なんか、あいつも似たようなこと、言ってなかったっけ。
「隼斗ー!行くぞー!」
まぁいいや。忘れた。
「佐野くん。さっきはごめんね。」
なんで謝るんだよ。
言い過ぎたのは俺の方だし。
いや、でも元々はこいつのせいで…
いや、そもそも克樹が勝手に誘ったからこんな事になったのか?
あー、もうめんどくさい。
「いいよ別に。そこまで気にしてねぇ。」
気にしたところで、むかつくだけだ。
「よかった。ありがとう。」
「さて、なんか食べに行きますか!」
「あー…ならハンバーガー食いてえ。ハンバーガーのこと考えてたら、食いたくなった。」
「お前いつハンバーガーの事考えてたんだよ」
「さっきだよさっき!いいから行くぞ。」
そういえば昔もこうやって三人でハンバーガー食いに行ったっけ。
俺と、克樹と杉原の三人で…。
克樹、俺が杉原の事好きだったって知ってたのかな。
それとも、克樹も杉原のこと…。
そういえば、その時も克樹が勝手に杉原のこと連れてきてたっけ。
でも、あの時は嬉しかったな。
それと、凄く緊張してた。
今とは大違いだ。
「佐野くんのおすすめはなに?」
「おすすめ?んーと…チーズバーガーかな。

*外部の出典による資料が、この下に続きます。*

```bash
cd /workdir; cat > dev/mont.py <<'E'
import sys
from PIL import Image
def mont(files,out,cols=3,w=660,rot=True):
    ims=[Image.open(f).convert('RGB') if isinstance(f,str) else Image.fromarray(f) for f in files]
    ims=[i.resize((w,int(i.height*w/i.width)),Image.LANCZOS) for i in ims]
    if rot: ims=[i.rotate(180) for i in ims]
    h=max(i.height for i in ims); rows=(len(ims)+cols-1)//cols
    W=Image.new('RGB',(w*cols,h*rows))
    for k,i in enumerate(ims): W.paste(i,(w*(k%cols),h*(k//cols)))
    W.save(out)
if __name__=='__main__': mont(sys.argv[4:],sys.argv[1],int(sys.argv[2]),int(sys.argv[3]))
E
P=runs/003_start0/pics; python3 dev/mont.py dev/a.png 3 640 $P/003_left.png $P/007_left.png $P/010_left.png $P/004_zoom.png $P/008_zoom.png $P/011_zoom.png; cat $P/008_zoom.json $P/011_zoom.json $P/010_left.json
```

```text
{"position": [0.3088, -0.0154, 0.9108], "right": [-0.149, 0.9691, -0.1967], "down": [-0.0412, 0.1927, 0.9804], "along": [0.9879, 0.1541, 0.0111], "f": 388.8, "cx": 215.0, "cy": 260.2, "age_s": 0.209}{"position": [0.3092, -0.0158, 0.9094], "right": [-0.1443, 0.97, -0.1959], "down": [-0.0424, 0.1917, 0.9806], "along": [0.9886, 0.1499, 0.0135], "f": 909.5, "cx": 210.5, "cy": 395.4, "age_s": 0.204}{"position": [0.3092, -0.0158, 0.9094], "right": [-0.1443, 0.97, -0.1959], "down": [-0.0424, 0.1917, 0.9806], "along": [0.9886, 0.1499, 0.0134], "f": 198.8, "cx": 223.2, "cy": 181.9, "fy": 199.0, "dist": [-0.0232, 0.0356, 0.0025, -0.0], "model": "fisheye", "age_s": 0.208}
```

」
「こいつチーズバーガーしか食わないから。」
「いいだろ別に。それが一番美味いんだよ。」
「そうなんだぁ。じゃあ私も同じのにしようかな!」
「あそこのチーズバーガーは最高に美味いんだよ!チーズの絶妙なとろけ具合と、肉厚でジューシーなパティがベストマッチしてて…」
「あはは。なんか宣伝してるみたい。」
めっちゃ笑ってる。
そんなに面白かったのかな。
「隼斗はあそこの常連客だもんな!中学の頃、よく行ってたなぁ。」
たしかに、ほぼ毎日のように通ってた。
けど、どんなに美味しい食べ物だって、
毎日食べてたら飽きるものだ。
それでも俺が、そこに通い続けてたのは、
そこに通う、杉原に会いに行く為だったんだ。